Люди, с которыми Гиоргис чинил сети на берегу или сидел в баре, проводя время за игрой в триктрак или карты, были теми самыми людьми, вместе с которыми он вырос. И их фанатизм, их узкие взгляды заразили бы и его тоже, если бы не его связь со Спиналонгой. Это обстоятельство дало Гиоргису некое особое понимание мира, каким никогда не смогли бы обладать его односельчане. Он сдерживался, прощая им их неведение, потому что ничего другого сделать не мог.
Гиоргис продолжал возить на остров пакеты и посылки. Какое ему было дело до того, что их содержимое добывалось не совсем законным путем? Разве любой другой не делал бы то же самое, обладай он такими же средствами, как афиняне? Ему и самому хотелось бы дать своим дочерям то, что могли себе позволить лишь немногие обитатели Спиналонги. Именно поэтому он усердно трудился ради собственной выгоды – раз уж ему нужно было содержать Анну и Марию. Люди на острове были больны и выброшены из общества, но преступниками они не были. Об этом жители Плаки, ради собственного удобства, забывали.

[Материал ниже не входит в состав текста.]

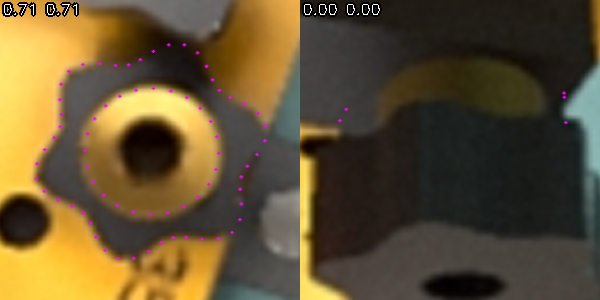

Немцы боялись Спиналонги с сотнями прокаженных, живущих там, за узкой полоской воды, и потому разрешили поставки, потому что последнее, чего бы им хотелось, так это чтобы кто-нибудь из обитателей острова покинул его, явившись в поисках пропитания на материк. Однако одному из больных удалось все же сбежать. Был конец лета 1943 года, и заключенное итальянцами перемирие привело к тому, что в префектуре Ласити появилось еще больше немцев.
Как-то во второй половине дня Фотини, Анна, Мария и еще пять-шесть ребят играли, как обычно, на берегу. Они уже привыкли к присутствию немецких солдат, и то, что один из них подошел совсем близко, не привлекло их внимания.
– Давайте камешки бросать! – предложил кто-то из мальчиков.
– Да, кто дальше! – поддержал его другой.
Плоских гладких камней на берегу хватало, и вскоре они полетели в воду, слегка подпрыгивая над гладкой поверхностью, чтобы достичь невидимой цели.
Внезапно один из мальчиков закричал:
– Стой! Стой! Там кто-то есть!
Он был прав. С острова к их берегу кто-то плыл. Немецкий солдат тоже это заметил и наблюдал с презрительным видом.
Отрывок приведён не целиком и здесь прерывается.